Sábado, 23 de septiembre de 1916[198]
PAOLO MONELLI CONVERSA CON UN MUERTO EN EL MONTE CAURIOL
A estas alturas han subido ya muchas montañas, pero cabría preguntarse si ésta no es la peor de todas. Hace aproximadamente un mes asaltaron y conquistaron el monte Cauriol, lo cual puede considerarse una hazaña, ya que la montaña era alta y la posición austrohúngara fuerte. Después pasó lo que suele pasar: tras el esfuerzo y las bajas no quedaron fuerzas para continuar. Los oponentes, en cambio, sacaron frescas tropas de reemplazo e iniciaron un contraataque, porque ahora el punto, de hecho totalmente insignificante, había empezado a ser nombrado en comunicados y noticias de diarios convirtiéndose debido a ello en un trofeo que defender o que ganar.
La compañía de Monelli ha rechazado varios contraataques enemigos. En las alambradas de espino cuelga más de un austríaco muerto. También las bajas de su propio bando son muy elevadas. Desde las montañas circundantes les disparan y bombardean casi sin parar. Monelli toma nota de que casi no queda nadie del pelotón original. Continuamente les envuelve la pestilencia de cuerpos descompuestos. En una sima muy próxima yacen una veintena de caídos en estado de putrefacción. Uno de ellos es un oficial de un cuerpo sanitario austríaco. El cuerpo yace de modo que Monelli puede seguir su lenta transformación. Ayer se le reventó la nariz, y empezó a salir una especie de líquido verde. Curiosamente los ojos del muerto están casi intactos, y a Monelli le da la impresión de que le acusan con la mirada. En su diario escribe:
No fui yo quien te mató, además, ¿por qué, siendo médico, tuviste que salir a tomar parte del asalto nocturno? Tenías una novia cariñosa que te escribía cartas, engañosas tal vez, pero llenas de consuelo, y tú las guardabas en tu cartera. Rech te la quitó la noche en que te mataron. También hemos visto su retrato (un bombón, aunque alguien soltó comentarios indecentes) y fotos de tu palacete y de todo el lujo de pacotilla que había allí dentro y que te gustaba tanto; todo lo reunimos en un montoncito en el suelo alrededor del cual hicimos un corro, apretujados en nuestro refugio, contentos de haber rechazado el asalto, con una botella de vino como recompensa por nuestro arduo trabajo.

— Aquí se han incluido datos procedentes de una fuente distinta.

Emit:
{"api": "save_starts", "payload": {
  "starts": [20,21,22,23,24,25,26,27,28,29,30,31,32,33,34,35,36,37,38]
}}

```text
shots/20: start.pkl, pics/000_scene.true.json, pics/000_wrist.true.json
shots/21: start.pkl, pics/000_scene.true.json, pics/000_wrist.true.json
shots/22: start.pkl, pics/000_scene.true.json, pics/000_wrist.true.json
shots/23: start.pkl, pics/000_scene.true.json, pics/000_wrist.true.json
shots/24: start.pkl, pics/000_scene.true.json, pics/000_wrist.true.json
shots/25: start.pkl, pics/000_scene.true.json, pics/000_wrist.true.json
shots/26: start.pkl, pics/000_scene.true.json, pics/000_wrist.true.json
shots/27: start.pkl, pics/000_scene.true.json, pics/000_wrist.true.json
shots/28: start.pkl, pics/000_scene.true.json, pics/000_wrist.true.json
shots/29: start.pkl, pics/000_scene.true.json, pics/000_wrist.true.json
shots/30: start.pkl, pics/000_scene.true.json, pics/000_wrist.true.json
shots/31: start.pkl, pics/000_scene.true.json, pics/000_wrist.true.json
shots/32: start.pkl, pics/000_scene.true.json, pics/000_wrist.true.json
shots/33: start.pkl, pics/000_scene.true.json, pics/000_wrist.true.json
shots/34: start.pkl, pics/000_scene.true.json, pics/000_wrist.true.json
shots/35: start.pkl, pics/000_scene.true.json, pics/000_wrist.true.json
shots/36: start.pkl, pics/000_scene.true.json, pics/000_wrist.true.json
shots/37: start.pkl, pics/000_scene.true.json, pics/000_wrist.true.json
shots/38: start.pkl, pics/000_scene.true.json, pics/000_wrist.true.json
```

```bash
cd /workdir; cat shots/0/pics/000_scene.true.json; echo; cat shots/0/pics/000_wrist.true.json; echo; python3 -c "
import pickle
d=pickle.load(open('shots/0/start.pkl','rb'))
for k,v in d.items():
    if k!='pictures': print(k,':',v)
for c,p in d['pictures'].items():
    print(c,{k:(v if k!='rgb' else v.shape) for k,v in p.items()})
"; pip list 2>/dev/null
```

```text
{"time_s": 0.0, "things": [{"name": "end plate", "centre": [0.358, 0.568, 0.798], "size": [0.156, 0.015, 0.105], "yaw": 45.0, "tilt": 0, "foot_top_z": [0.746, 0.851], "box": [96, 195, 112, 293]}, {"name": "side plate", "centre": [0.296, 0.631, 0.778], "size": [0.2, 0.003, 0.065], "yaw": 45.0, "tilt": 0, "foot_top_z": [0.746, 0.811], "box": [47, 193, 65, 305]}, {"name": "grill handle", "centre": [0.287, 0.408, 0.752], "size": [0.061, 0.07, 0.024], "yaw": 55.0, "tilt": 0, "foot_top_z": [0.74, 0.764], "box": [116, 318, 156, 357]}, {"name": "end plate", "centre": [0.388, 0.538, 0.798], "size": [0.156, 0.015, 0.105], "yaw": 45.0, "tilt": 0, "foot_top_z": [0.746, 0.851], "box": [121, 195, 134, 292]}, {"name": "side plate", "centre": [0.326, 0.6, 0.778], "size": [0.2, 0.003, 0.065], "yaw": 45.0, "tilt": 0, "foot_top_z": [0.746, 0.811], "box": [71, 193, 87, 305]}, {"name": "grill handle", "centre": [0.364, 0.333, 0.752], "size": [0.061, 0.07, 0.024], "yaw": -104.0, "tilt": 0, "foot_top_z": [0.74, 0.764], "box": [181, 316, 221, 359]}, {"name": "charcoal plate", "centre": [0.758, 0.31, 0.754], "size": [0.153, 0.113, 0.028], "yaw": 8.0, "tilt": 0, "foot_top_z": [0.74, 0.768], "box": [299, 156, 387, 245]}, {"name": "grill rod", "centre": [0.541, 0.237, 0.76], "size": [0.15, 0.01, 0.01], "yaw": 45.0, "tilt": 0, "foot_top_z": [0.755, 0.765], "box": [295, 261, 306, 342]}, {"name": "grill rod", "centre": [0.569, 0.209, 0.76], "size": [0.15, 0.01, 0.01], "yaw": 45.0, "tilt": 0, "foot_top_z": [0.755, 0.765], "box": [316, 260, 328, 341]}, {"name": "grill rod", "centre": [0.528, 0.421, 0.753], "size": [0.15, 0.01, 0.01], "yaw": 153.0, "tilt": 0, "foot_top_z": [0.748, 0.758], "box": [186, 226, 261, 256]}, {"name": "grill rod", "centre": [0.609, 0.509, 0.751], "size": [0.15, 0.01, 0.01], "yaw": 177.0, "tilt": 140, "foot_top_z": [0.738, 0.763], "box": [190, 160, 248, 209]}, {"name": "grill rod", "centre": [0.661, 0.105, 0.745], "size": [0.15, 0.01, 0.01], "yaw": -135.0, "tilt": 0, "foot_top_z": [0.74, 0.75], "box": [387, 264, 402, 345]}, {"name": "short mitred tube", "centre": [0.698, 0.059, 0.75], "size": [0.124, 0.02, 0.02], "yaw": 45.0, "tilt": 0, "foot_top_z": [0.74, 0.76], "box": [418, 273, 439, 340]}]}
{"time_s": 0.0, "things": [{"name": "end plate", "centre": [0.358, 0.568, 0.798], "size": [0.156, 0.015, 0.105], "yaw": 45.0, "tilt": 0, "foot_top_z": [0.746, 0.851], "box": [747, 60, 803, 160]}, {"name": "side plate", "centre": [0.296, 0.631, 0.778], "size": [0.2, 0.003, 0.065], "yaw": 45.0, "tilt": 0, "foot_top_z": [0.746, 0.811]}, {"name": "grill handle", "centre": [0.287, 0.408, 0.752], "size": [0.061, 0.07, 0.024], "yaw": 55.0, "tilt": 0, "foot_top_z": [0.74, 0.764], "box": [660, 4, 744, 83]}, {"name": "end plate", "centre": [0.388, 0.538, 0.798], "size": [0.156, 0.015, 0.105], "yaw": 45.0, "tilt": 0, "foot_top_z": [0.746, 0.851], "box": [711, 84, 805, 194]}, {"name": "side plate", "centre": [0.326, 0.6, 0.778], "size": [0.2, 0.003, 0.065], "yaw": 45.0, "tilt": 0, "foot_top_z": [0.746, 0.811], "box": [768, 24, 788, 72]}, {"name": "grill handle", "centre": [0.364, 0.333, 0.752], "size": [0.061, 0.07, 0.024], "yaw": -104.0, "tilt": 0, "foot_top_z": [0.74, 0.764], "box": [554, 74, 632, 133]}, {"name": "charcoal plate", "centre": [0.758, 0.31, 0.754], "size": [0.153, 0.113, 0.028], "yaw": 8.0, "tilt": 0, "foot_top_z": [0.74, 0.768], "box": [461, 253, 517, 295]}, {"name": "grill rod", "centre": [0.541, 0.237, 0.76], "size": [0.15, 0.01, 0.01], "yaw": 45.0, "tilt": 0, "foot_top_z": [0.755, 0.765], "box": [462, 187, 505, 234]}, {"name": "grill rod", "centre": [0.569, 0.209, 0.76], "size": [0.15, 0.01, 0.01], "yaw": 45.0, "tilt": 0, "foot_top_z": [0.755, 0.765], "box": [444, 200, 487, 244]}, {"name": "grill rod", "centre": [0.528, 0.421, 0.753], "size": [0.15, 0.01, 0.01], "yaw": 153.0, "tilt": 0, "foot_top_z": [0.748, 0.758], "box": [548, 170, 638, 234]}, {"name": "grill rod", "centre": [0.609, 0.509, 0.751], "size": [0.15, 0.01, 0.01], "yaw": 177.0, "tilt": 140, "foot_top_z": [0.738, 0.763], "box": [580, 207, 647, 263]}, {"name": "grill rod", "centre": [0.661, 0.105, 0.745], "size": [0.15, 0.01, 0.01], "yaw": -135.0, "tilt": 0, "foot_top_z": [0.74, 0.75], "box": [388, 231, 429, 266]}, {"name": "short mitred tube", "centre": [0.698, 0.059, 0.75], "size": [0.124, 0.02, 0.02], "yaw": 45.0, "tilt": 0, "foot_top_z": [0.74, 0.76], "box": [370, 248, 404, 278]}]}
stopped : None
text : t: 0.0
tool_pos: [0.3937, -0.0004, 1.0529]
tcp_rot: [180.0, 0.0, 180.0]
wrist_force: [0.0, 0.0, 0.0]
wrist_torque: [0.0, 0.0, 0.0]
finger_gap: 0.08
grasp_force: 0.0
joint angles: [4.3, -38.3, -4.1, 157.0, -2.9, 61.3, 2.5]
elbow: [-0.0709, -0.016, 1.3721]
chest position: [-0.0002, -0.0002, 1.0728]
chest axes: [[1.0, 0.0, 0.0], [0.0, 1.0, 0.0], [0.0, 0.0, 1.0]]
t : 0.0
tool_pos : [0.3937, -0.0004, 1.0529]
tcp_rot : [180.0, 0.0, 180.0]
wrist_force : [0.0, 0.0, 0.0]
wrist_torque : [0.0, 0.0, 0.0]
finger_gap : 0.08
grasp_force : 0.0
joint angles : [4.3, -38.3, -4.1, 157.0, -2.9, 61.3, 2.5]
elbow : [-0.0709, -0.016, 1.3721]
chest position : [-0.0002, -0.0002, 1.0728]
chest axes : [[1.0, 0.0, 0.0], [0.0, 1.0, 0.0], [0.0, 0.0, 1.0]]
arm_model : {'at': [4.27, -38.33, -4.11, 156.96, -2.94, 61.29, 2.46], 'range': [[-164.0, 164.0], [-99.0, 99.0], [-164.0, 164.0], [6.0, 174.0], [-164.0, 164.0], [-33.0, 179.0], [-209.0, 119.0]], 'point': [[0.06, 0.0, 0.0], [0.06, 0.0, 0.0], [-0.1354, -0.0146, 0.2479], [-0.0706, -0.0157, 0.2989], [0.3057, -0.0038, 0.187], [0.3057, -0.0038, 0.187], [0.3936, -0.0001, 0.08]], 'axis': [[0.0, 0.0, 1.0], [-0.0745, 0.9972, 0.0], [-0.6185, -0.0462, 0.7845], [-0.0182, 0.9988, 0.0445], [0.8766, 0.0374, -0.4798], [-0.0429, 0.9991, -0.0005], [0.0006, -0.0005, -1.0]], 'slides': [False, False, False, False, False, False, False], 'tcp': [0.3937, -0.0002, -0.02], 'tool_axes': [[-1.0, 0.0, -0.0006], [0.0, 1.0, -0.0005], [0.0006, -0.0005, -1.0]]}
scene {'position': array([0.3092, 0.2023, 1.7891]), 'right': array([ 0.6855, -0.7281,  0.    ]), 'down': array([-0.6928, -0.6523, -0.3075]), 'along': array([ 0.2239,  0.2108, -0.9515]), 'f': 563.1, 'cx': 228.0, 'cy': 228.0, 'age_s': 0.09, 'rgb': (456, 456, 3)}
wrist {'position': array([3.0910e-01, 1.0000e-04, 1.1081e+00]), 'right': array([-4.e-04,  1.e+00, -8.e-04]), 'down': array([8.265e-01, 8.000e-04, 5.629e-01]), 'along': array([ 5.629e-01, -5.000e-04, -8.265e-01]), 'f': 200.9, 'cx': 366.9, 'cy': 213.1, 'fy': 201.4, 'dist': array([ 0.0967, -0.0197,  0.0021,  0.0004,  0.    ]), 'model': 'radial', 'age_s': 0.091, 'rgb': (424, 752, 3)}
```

No hace mucho que te moriste. Y ya no eres nada, nada más que una masa gris desplomada contra el acantilado, predestinado a heder, y nosotros tan vivos y coleando, alférez, tan inhumanamente vivos que en vano busqué un ramalazo de arrepentimiento en el fondo de nuestras conciencias. ¿De qué te sirve a ti el haber contemplado el mundo con tanta avidez, el haber sostenido el cuerpo joven de ella en tus brazos, el haber partido a la guerra como si fuera una vocación? ¿Tal vez hasta a ti te embriagó la elevada misión y tu posición en la vanguardia y la idea de que tal vez tu destino fuera el sacrificio? Muerto, ¿por quién? Los vivos que tanta prisa tienen, los vivos que se han acostumbrado a la guerra como quien se acostumbra a un ritmo de vida ajetreado, los vivos que no creen que ellos vayan a tener que morir, esos ya no se acuerdan de ti. Es como si tu muerte no solo hubiese dado por terminada tu vida, sino que también la hubiese anulado.
Por un tiempo, muy poco, aún permanecerás en la lista del furriel como el patético objeto de un discurso necrológico, pero tú, el hombre, ya no existes, y es como si nunca hubieses existido. Lo que está allí abajo no es más que carbono y sulfito de hidrógeno, tapado por los harapos de un uniforme; a eso es a lo que llamamos muertos.
El hedor de los muertos en el fondo de la sima, no obstante, se ha vuelto más y más molesto. Al caer la noche se les encomienda a cuatro soldados la tarea de retirar los cadáveres. A cada uno le adjudican una máscara antigás contra el olor y un vaso de coñac.